Porosmedia.com – Dunia sains mengenal Matahari sebagai entitas yang luar biasa stabil. Secara ilmiah, Matahari melakukan fusi nuklir dengan mengubah hidrogen menjadi helium, sebuah proses yang menghasilkan energi sekitar 3.8 \times 10^{26} Watt setiap detiknya. Stabilitas inilah yang menjaga orbit Bumi tetap presisi.
Namun, jika kita menarik metafora ini ke dalam konteks ekonomi Indonesia—khususnya mengenai fenomena “Pasar dan Proyek”—ada kontradiksi yang perlu kita bedah secara kritis.
1. Koreksi Filosofis: Keabadian vs. Entropi
Secara data astronomi, Matahari memang pusat tata surya, namun ia tidak “diam di koordinat nol”. Matahari bergerak mengelilingi pusat galaksi Bima Sakti dengan kecepatan sekitar 220 km/detik.
Kritik Ekonomi: Jika pasar dan proyek dianggap sebagai “sumber pertumbuhan uang” yang bersifat abadi tanpa pengelolaan yang dinamis, kita terjebak dalam mitos. Budaya proyek di Indonesia seringkali bersifat musiman dan jangka pendek. Menganggap proyek sebagai “komoditi budaya” tanpa adanya inovasi berkelanjutan justru akan menciptakan bubble ekonomi yang rapuh.
2. Pasar dan Proyek: Dari Budaya Konsumtif ke Produktif
Pesan di atas menyebutkan bahwa pasar dan proyek telah menjadi budaya. Secara sosiologi ekonomi, ini adalah peringatan.
- Faktanya: Ketergantungan pada proyek (terutama yang bersumber dari APBN/APBD) seringkali menciptakan ekonomi biaya tinggi.
- Data: Berdasarkan laporan efisiensi modal (ICOR), Indonesia seringkali memiliki angka yang lebih tinggi dibanding negara tetangga, yang mengindikasikan bahwa investasi (proyek) belum tentu menghasilkan output ekonomi yang maksimal jika hanya dipandang sebagai “bagi-bagi komoditi”.
3. “Event” sebagai Komoditi Baru
Gagasan mengenai event sebagai sumber ekonomi baru sangat relevan dengan data saat ini. Sektor MICE (Meeting, Incentive, Convention, and Exhibition) terbukti menjadi multiplier effect bagi UMKM dan pariwisata. Namun, agar event tidak sekadar menjadi seremonial belaka, ia harus meniru sifat Matahari: Konsistensi.

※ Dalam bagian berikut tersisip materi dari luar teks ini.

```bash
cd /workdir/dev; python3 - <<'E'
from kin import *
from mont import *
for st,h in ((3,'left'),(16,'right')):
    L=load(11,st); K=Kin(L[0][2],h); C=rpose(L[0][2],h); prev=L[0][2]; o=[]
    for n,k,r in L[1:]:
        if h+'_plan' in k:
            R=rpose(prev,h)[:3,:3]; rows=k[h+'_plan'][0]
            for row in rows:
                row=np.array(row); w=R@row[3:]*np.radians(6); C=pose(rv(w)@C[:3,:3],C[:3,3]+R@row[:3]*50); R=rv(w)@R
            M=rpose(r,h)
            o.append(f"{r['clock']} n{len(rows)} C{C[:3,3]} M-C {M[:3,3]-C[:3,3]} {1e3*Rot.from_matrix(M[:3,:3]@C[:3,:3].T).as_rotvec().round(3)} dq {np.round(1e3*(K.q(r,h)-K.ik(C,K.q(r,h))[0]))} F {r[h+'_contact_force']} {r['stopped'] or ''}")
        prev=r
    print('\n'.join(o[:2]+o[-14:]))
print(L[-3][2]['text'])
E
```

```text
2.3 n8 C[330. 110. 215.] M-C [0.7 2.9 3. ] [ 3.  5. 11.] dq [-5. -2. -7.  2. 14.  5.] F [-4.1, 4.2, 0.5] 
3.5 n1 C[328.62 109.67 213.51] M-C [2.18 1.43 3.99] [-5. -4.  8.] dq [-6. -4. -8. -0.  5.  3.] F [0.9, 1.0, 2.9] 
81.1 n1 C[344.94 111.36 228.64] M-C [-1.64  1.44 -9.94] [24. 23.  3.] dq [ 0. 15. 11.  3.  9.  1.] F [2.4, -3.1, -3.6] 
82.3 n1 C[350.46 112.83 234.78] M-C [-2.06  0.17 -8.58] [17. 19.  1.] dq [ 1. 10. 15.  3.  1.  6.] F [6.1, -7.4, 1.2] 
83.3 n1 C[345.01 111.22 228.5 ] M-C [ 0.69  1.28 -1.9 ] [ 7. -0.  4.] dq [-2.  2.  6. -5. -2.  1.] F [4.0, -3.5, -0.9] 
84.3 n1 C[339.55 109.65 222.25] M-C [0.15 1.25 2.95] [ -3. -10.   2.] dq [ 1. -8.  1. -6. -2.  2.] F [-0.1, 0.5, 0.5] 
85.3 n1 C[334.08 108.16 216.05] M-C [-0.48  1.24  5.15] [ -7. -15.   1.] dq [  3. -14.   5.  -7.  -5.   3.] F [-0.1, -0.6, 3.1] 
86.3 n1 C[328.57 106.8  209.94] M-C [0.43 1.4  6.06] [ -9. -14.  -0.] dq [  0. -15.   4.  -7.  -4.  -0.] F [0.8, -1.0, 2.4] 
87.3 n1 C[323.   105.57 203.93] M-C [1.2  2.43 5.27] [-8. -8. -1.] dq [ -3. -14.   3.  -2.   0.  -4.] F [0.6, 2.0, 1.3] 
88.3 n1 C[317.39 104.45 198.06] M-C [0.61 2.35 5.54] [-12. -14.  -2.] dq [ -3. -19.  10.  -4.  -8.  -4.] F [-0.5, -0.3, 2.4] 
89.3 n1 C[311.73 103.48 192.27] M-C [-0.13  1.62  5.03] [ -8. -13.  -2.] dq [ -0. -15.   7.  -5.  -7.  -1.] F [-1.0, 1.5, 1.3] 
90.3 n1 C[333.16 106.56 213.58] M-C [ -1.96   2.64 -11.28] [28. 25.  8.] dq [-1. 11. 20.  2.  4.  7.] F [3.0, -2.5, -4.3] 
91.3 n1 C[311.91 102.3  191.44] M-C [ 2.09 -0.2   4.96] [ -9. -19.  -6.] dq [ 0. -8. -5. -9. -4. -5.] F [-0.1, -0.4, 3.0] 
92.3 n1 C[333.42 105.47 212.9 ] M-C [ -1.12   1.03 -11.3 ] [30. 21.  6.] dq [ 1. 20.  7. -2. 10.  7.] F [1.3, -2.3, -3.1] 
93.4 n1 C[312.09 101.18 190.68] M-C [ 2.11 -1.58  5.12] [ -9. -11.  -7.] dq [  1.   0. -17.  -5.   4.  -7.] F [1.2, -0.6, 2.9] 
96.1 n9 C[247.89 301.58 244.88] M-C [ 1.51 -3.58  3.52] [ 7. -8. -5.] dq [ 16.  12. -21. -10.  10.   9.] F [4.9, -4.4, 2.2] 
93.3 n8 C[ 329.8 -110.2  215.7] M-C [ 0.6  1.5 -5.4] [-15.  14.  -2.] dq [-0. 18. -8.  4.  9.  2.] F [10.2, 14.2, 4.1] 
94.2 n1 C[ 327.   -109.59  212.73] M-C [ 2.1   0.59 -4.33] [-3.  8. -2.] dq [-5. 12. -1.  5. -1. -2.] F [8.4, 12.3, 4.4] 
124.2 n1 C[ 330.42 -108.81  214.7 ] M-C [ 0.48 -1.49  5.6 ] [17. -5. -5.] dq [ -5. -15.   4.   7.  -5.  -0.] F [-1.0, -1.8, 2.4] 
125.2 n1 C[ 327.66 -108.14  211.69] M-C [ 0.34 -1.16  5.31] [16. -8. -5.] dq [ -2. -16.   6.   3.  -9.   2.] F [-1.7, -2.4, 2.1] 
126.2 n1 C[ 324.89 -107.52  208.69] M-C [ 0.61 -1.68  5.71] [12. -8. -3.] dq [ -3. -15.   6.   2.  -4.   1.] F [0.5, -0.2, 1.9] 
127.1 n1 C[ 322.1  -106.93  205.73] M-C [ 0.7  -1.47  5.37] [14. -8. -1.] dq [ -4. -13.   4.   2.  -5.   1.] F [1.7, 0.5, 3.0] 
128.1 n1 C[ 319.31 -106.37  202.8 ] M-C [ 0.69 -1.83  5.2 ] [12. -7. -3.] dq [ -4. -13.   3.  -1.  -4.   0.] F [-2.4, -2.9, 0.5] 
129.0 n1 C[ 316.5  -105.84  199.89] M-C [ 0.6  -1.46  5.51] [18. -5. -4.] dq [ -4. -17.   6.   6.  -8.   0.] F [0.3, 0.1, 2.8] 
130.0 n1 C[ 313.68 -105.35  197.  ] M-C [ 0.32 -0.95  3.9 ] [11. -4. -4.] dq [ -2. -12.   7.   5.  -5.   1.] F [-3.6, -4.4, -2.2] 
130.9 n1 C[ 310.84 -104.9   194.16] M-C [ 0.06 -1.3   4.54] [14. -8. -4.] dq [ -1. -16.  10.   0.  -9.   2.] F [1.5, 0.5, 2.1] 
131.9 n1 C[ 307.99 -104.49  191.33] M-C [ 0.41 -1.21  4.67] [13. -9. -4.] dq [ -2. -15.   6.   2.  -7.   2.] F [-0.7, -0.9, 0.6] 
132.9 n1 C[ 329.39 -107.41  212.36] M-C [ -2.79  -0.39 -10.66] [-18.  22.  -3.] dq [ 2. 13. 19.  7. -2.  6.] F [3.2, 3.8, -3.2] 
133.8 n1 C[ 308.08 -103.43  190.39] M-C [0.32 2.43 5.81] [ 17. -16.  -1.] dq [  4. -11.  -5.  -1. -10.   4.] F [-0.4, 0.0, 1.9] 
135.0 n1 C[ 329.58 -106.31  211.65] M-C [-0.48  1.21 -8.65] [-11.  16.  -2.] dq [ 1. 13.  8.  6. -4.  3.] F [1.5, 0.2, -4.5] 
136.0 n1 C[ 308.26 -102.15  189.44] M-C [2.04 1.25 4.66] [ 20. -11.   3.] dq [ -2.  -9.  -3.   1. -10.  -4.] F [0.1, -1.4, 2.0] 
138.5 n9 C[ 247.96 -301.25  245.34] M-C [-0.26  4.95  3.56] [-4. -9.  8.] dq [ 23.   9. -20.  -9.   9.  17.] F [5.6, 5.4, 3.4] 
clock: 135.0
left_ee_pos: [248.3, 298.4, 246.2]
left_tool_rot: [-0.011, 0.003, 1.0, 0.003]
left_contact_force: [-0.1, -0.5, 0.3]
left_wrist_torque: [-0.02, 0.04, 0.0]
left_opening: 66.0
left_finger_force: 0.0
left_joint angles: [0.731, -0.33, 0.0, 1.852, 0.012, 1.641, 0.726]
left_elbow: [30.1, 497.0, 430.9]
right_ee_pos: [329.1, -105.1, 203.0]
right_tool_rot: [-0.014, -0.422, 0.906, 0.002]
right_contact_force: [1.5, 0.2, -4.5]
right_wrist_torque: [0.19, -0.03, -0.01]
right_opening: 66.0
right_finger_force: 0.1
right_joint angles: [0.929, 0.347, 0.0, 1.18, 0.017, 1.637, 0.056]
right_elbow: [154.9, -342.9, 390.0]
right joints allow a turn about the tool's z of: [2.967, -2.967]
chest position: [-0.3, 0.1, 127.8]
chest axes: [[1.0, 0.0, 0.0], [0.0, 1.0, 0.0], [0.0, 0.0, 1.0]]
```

Membangun ekonomi yang berpusat pada stabilitas seperti tata surya memerlukan tiga pilar utama:
- Transparansi Orbit: Sebagaimana hukum gravitasi Newton F = G \frac{m_1 m_2}{r^2} yang bersifat pasti, regulasi pasar dan proyek harus transparan. Ketidakpastian hukum adalah “lubang hitam” yang akan menghancurkan sistem ekonomi.
- Kecepatan Tetap (Kestabilan): Pertumbuhan uang tidak boleh terjadi karena manipulasi sesaat, melainkan karena perputaran nilai (kecepatan orbit) yang konsisten melalui produksi, bukan sekadar perantara proyek.
- Filosofi Kebermanfaatan: Matahari memberi tanpa meminta kembali. Proyek strategis harus berorientasi pada kemaslahatan publik jangka panjang, bukan sekadar penyerapan anggaran di akhir tahun.:
Menjadikan pasar, proyek, dan event sebagai pusat pertumbuhan adalah langkah berani, namun ia harus dikelola dengan presisi sains. Kita tidak boleh hanya menjadi “planet” yang pasif mengelilingi modal, melainkan harus menjadi ekosistem yang mampu menghasilkan energi mandiri demi keberlangsungan hidup bangsa.